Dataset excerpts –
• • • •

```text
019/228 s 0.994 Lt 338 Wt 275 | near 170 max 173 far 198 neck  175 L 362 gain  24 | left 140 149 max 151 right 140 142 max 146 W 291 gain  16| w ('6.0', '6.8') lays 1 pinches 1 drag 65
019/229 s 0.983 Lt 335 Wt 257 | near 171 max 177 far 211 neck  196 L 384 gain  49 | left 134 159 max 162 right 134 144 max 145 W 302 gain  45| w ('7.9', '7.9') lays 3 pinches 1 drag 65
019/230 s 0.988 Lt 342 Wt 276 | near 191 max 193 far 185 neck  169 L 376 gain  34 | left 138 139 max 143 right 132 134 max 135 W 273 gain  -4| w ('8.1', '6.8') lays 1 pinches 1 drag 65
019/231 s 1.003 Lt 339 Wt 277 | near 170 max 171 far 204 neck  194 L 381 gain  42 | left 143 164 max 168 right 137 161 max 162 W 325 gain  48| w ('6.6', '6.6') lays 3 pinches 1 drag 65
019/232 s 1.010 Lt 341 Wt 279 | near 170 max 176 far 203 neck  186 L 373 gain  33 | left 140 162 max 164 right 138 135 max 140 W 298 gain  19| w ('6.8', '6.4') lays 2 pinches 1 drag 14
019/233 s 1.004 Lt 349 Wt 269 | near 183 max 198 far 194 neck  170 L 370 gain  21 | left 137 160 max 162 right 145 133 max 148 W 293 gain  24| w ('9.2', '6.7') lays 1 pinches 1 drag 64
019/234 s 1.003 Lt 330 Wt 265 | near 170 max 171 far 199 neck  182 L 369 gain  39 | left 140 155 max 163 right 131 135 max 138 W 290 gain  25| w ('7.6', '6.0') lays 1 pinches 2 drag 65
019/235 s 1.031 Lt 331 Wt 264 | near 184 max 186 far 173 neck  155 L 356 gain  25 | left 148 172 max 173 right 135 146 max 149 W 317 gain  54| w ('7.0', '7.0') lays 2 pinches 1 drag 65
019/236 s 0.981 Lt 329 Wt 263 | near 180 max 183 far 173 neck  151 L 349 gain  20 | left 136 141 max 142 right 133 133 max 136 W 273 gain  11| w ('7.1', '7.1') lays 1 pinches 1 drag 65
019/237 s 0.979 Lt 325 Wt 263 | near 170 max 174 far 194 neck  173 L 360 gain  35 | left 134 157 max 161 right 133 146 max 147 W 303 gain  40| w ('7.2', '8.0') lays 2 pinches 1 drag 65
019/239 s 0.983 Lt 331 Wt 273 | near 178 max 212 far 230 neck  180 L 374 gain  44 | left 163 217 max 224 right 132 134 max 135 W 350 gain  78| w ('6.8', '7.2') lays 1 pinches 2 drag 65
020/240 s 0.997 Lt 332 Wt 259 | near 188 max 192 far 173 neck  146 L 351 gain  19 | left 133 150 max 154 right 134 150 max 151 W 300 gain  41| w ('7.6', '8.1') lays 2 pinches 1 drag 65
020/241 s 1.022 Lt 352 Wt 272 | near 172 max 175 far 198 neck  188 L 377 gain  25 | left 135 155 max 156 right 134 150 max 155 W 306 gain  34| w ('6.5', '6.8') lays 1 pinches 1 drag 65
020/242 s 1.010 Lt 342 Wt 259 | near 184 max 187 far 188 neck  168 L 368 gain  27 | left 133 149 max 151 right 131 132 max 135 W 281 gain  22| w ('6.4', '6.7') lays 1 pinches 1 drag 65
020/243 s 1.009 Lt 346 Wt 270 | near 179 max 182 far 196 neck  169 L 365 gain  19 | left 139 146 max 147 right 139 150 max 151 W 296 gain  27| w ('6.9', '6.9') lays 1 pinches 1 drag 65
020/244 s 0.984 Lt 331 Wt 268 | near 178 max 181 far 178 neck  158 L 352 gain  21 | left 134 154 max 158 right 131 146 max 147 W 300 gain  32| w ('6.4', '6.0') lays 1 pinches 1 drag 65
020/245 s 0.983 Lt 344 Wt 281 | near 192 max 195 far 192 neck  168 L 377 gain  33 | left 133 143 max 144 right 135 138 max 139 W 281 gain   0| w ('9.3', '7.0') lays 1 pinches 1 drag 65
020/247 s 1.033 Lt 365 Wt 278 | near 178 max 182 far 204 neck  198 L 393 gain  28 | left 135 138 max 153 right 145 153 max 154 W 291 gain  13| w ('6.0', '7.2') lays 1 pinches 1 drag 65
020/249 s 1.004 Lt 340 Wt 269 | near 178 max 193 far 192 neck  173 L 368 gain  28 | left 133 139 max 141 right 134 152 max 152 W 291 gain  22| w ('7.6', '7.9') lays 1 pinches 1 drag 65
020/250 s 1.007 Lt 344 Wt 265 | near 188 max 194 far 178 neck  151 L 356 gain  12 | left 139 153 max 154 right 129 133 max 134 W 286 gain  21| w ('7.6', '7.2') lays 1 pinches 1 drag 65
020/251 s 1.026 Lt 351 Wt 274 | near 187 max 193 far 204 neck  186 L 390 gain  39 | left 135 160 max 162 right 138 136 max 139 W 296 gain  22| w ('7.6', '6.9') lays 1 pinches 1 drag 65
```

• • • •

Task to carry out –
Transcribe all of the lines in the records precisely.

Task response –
```text
019/228 s 0.994 Lt 338 Wt 275 | near 170 max 173 far 198 neck  175 L 362 gain  24 | left 140 149 max 151 right 140 142 max 146 W 291 gain  16| w ('6.0', '6.8') lays 1 pinches 1 drag 65
019/229 s 0.983 Lt 335 Wt 257 | near 171 max 177 far 211 neck  196 L 384 gain  49 | left 134 159 max 162 right 134 144 max 145 W 302 gain  45| w ('7.9', '7.9') lays 3 pinches 1 drag 65
019/230 s 0.988 Lt 342 Wt 276 | near 191 max 193 far 185 neck  169 L 376 gain  34 | left 138 139 max 143 right 132 134 max 135 W 273 gain  -4| w ('8.1', '6.8') lays 1 pinches 1 drag 65
019/231 s 1.003 Lt 339 Wt 277 | near 170 max 171 far 204 neck  194 L 381 gain  42 | left 143 164 max 168 right 137 161 max 162 W 325 gain  48| w ('6.6', '6.6') lays 3 pinches 1 drag 65
019/232 s 1.010 Lt 341 Wt 279 | near 170 max 176 far 203 neck  186 L 373 gain  33 | left 140 162 max 164 right 138 135 max 140 W 298 gain  19| w ('6.8', '6.4') lays 2 pinches 1 drag 14
019/233 s 1.004 Lt 349 Wt 269 | near 183 max 198 far 194 neck  170 L 370 gain  21 | left 137 160 max 162 right 145 133 max 148 W 293 gain  24| w ('9.2', '6.7') lays 1 pinches 1 drag 64
019/234 s 1.003 Lt 330 Wt 265 | near 170 max 171 far 199 neck  182 L 369 gain  39 | left 140 155 max 163 right 131 135 max 138 W 290 gain  25| w ('7.6', '6.0') lays 1 pinches 2 drag 65
019/235 s 1.031 Lt 331 Wt 264 | near 184 max 186 far 173 neck  155 L 356 gain  25 | left 148 172 max 173 right 135 146 max 149 W 317 gain  54| w ('7.0', '7.0') lays 2 pinches 1 drag 65
019/236 s 0.981 Lt 329 Wt 263 | near 180 max 183 far 173 neck  151 L 349 gain  20 | left 136 141 max 142 right 133 133 max 136 W 273 gain  11| w ('7.1', '7.1') lays 1 pinches 1 drag 65
019/237 s 0.979 Lt 325 Wt 263 | near 170 max 174 far 194 neck  173 L 360 gain  35 | left 134 157 max 161 right 133 146 max 147 W 303 gain  40| w ('7.2', '8.0') lays 2 pinches 1 drag 65
019/239 s 0.983 Lt 331 Wt 273 | near 178 max 212 far 230 neck  180 L 374 gain  44 | left 163 217 max 224 right 132 134 max 135 W 350 gain  78| w ('6.8', '7.2') lays 1 pinches 2 drag 65
020/240 s 0.997 Lt 332 Wt 259 | near 188 max 192 far 173 neck  146 L 351 gain  19 | left 133 150 max 154 right 134 150 max 151 W 300 gain  41| w ('7.6', '8.1') lays 2 pinches 1 drag 65
020/241 s 1.022 Lt 352 Wt 272 | near 172 max 175 far 198 neck  188 L 377 gain  25 | left 135 155 max 156 right 134 150 max 155 W 306 gain  34| w ('6.5', '6.8') lays 1 pinches 1 drag 65
020/242 s 1.010 Lt 342 Wt 259 | near 184 max 187 far 188 neck  168 L 368 gain  27 | left 133 149 max 151 right 131 132 max 135 W 281 gain  22| w ('6.4', '6.7') lays 1 pinches 1 drag 65
020/243 s 1.009 Lt 346 Wt 270 | near 179 max 182 far 196 neck  169 L 365 gain  19 | left 139 146 max 147 right 139 150 max 151 W 296 gain  27| w ('6.9', '6.9') lays 1 pinches 1 drag 65
020/244 s 0.984 Lt 331 Wt 268 | near 178 max 181 far 178 neck  158 L 352 gain  21 | left 134 154 max 158 right 131 146 max 147 W 300 gain  32| w ('6.4', '6.0') lays 1 pinches 1 drag 65
020/245 s 0.983 Lt 344 Wt 281 | near 192 max 195 far 192 neck  168 L 377 gain  33 | left 133 143 max 144 right 135 138 max 139 W 281 gain   0| w ('9.3', '7.0') lays 1 pinches 1 drag 65
020/247 s 1.033 Lt 365 Wt 278 | near 178 max 182 far 204 neck  198 L 393 gain  28 | left 135 138 max 153 right 145 153 max 154 W 291 gain  13| w ('6.0', '7.2') lays 1 pinches 1 drag 65
020/249 s 1.004 Lt 340 Wt 269 | near 178 max 193 far 192 neck  173 L 368 gain  28 | left 133 139 max 141 right 134 152 max 152 W 291 gain  22| w ('7.6', '7.9') lays 1 pinches 1 drag 65
020/250 s 1.007 Lt 344 Wt 265 | near 188 max 194 far 178 neck  151 L 356 gain  12 | left 139 153 max 154 right 129 133 max 134 W 286 gain  21| w ('7.6', '7.2') lays 1 pinches 1 drag 65
020/251 s 1.026 Lt 351 Wt 274 | near 187 max 193 far 204 neck  186 L 390 gain  39 | left 135 160 max 162 right 138 136 max 139 W 296 gain  22| w ('7.6', '6.9') lays 1 pinches 1 drag 65
```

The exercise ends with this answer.